Pricing Enters the C-Suite Agenda

By

Jean-Manuel Izaret

GC Newsletter Pricing Enters the C Suite Agenda

We contend that the right pricing strategy can change the entire trajectory of a business, a market, and even society. Judging from trends in the job market, it seems that companies also believe it.

The fastest growing professional role in the United States over the last five years is Chief Growth Officer, according to LinkedIn’s analysis of changes in job titles on its vast networking platform. The people in this new role “develop and execute an organization’s strategies for driving revenue, expanding market presence and ensuring sustainable growth.” According to LinkedIn’s research, they advance from roles such as chief operating officer, VP of sales, or VP of business development.

The executive search firm Stanton Chase offers a more detailed description of the role, which encompasses market analysis and strategy development, customer acquisition and retention, product innovation and management, and data-driven decision making.

The Washington Post announced last week that it has appointed its first-ever Chief Growth Officer. Industry veteran Karl Wells will “oversee the next stage of cross-functional business growth, including subscription strategy, partnerships, licensing, and data and analytics.”

Granted, the word “pricing” doesn’t appear in Wells’s job description, nor does it appear in either explanation of the role of Chief Growth Officer. But a company’s growth depends directly on its pricing. The two are inseparable. The role of Chief Growth Officer puts pricing on the C-suite agenda, even if the word doesn’t appear explicitly in anyone’s title or job description at the moment.

In other words, it is impossible for anyone to succeed in that new role without taking pricing into account. The link between pricing decisions and growth is fundamental, because your pricing strategy expresses how and by how much you want your company to grow. That’s why it anchors our own definition of pricing strategy: “a business leader’s conscious decisions on how to shape their market by determining the amount of money available, how that money flows, and to whom. It reflects the company’s philosophy on how to acquire, retain, and satisfy customers by sharing value with them fairly.”

Chief Growth Officer wasn’t the only fast-growing job that depends on pricing. Director of Revenue Operations came in at #4 on LinkedIn’s Top 25 list. The people in this role “help oversee businesses’ revenue generation practices, working closely with sales and marketing teams to optimize business growth and ensure overall efficiency.” The recommended skills include “go-to-market strategy” and “revenue forecasting”, and the people advancing to these roles tend to come from sales, marketing, or customer success.

While these two roles are on the rise, one role is experiencing a slight decline, at least in the world’s largest companies.
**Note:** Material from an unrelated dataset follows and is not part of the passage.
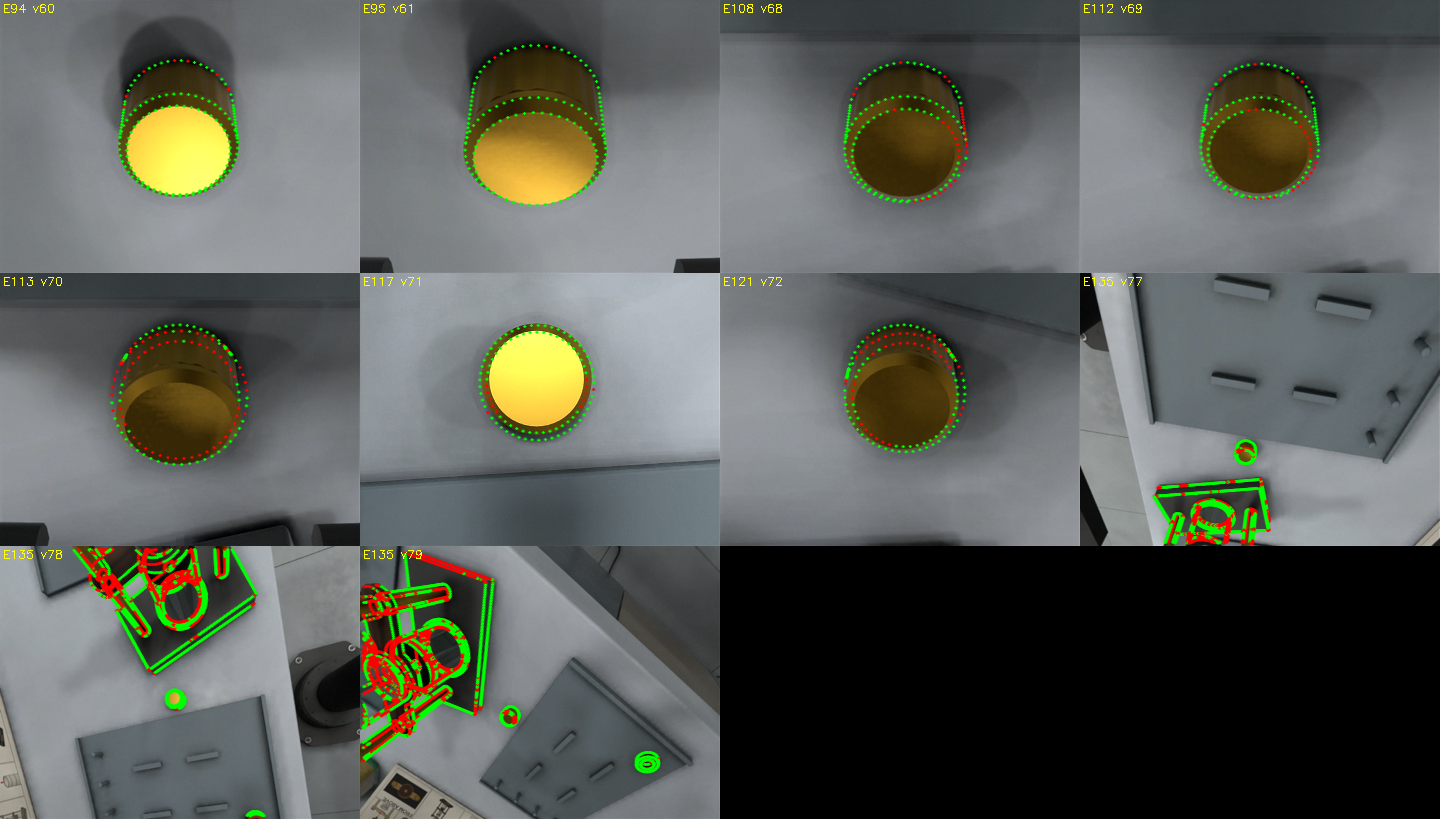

Fortune ran an article last week under the headline “Fortune 500 companies are eliminating chief marketing officer roles as the position loses C-suite clout.” The article stresses that marketing itself is not losing its importance or relevance. Instead, according to a practice leader at the executive search firm Spencer Stuart, marketing is “as necessary as ever, arguably more so, as evidenced by the absorption of the job’s tasks into operational and growth-focused roles.”

What do these changes mean for pricing?

One way to answer that question is to frame it differently, as we did in our introduction this week: is pricing a task, a role, or a skill?

It is tempting to dodge the question by answering “yes,” implying that it is all three. In its simplest form, pricing is indeed a task, because no commercial exchange takes place without a price. It is also a role, because someone needs to make those decisions. In the early 2000’s, some companies even established the role of Chief Pricing Officer. A 2010 article in Industry Week laid out the case for that role, noting that pricing “is so intricately tied to all levels of the organization that the pricing team has to work well across business silos and must have real expertise and knowledge of market conditions, the competitive landscape and pricing software.”

But the recent and ongoing elevation of growth to a C-level role in organizations leads us to focus more on pricing – and especially pricing strategy – as a skill. Having pricing as a critical skill is also beneficial because companies are increasingly adopting a “skills-first mindset” when they look for talent. There is also an argument, as the Game Changer book implies, that strategic pricing is a more of a soft skill than a hard skill. We stress that business leaders need to look beyond the numbers when they develop and implement a pricing strategy.

What do you think? Do you view pricing more as a task, a role, or a skill? And is it a hard or soft skill?